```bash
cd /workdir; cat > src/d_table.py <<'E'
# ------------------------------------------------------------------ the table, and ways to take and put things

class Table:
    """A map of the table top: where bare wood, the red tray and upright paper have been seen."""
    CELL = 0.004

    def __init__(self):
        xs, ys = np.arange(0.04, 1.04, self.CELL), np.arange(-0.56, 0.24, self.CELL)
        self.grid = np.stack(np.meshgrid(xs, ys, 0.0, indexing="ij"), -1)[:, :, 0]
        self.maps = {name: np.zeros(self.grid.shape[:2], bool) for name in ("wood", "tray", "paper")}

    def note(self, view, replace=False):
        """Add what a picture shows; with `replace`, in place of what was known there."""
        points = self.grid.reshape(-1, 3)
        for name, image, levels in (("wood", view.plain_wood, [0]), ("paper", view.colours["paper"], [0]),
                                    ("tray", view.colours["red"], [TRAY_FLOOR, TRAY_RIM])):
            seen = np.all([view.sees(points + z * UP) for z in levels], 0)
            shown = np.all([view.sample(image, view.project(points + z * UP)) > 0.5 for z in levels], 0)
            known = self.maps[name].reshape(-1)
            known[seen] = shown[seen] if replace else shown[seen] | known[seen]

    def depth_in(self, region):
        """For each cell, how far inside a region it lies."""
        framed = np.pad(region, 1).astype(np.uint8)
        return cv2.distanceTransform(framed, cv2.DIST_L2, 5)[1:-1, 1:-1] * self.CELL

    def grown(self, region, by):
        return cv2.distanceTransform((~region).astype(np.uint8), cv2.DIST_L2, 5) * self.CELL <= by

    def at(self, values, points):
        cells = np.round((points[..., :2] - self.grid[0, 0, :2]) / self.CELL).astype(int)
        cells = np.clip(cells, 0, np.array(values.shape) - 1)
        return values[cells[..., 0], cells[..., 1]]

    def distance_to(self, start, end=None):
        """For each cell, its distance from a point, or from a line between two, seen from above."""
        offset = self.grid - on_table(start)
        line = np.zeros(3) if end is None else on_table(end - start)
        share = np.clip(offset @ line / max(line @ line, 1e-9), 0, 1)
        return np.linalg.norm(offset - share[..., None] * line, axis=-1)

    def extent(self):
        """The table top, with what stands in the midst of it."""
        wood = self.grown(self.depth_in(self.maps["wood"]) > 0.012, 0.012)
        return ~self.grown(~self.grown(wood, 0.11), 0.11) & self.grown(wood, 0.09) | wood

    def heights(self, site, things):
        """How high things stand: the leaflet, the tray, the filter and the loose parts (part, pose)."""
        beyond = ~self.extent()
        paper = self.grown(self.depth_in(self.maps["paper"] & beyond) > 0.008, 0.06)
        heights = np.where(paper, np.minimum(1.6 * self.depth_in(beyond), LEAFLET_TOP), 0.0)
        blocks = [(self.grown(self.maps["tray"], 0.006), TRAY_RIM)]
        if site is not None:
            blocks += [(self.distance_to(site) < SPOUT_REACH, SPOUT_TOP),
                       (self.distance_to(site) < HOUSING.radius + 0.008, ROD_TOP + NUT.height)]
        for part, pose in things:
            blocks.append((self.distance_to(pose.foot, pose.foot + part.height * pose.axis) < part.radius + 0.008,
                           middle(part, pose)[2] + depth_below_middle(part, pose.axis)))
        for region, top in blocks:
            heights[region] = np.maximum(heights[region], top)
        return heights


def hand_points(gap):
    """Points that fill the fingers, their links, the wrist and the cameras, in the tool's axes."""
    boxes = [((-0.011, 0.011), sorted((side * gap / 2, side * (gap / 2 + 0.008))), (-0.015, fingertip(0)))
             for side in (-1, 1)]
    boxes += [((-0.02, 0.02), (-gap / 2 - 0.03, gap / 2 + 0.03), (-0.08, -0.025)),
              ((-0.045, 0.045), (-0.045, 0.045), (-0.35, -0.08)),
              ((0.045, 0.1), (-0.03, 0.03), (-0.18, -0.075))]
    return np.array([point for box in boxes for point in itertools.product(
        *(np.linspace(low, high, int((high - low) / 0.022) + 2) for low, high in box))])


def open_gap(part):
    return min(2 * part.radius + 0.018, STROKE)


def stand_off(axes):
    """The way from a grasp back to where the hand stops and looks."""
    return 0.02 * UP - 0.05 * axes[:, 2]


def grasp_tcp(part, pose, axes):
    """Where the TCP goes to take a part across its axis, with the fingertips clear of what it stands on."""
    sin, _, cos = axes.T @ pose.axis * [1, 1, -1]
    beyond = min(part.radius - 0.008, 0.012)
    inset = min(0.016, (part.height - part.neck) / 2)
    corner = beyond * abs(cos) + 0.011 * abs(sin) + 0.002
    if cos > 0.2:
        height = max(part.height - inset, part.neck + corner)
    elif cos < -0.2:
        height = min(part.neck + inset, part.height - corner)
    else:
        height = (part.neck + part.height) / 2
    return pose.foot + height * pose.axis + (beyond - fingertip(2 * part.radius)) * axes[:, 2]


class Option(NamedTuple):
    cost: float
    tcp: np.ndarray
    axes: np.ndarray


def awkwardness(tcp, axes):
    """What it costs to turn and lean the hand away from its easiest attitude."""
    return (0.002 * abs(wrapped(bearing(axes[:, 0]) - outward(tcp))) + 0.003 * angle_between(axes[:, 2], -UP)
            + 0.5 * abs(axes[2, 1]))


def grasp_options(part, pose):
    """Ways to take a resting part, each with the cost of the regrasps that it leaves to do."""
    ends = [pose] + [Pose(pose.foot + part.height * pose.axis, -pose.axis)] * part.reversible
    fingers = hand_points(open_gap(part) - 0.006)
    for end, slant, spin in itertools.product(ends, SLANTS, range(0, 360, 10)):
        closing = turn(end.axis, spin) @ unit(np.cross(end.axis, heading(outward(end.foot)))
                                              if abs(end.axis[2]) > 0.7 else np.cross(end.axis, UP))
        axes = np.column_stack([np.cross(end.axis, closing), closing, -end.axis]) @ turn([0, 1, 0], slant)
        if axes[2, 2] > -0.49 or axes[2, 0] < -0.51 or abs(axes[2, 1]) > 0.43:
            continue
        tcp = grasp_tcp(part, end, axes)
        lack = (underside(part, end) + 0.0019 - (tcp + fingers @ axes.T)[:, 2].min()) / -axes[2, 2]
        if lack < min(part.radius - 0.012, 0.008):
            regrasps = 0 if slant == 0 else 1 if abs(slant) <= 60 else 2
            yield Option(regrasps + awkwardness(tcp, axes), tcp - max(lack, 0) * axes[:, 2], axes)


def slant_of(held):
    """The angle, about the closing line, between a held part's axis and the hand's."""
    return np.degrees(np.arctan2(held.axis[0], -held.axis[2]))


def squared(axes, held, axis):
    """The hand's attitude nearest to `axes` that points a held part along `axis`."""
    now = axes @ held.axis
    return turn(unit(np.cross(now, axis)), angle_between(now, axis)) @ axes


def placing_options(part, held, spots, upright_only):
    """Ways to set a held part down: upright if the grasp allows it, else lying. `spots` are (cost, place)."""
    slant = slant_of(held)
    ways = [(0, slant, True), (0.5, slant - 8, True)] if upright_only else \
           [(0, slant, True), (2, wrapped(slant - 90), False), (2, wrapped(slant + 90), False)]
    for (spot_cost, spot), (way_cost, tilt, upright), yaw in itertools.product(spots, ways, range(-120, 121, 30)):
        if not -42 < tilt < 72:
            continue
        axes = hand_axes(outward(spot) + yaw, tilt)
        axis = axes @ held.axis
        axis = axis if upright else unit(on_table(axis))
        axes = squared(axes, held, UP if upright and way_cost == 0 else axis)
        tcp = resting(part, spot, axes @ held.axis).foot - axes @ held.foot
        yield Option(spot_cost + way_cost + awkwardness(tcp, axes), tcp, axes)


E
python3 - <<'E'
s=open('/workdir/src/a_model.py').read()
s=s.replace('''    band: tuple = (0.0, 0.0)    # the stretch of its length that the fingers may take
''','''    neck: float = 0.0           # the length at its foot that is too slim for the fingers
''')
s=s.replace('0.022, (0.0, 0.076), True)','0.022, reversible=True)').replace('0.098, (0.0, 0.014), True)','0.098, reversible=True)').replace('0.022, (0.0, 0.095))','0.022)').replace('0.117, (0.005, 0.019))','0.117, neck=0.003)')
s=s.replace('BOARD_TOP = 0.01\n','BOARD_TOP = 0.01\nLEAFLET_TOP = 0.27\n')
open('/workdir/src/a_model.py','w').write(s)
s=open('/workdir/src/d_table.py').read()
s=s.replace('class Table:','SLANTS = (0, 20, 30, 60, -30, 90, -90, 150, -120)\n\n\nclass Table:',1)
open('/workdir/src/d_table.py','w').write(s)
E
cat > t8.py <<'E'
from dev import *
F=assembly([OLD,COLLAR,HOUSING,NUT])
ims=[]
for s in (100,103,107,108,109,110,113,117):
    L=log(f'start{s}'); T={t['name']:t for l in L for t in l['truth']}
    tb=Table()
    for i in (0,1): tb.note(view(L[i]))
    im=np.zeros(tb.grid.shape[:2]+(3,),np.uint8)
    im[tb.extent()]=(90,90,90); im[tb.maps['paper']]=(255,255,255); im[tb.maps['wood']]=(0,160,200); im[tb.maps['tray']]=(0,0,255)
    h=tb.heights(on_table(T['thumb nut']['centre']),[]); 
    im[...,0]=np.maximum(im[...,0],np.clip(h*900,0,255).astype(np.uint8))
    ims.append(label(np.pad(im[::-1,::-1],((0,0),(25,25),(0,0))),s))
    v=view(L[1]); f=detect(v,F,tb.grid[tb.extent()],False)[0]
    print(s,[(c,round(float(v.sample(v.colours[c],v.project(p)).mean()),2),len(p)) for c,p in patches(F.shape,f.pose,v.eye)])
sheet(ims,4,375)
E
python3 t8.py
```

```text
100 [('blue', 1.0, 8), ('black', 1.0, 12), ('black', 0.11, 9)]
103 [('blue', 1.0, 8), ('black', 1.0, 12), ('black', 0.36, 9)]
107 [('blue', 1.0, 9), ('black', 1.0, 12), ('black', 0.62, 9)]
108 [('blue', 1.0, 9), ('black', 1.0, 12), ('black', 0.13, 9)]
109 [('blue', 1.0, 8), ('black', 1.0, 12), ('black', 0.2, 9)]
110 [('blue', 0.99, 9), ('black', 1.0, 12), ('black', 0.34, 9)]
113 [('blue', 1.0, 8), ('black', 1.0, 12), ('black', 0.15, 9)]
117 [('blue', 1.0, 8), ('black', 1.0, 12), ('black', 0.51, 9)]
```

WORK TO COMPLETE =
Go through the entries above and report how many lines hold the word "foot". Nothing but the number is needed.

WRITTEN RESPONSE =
6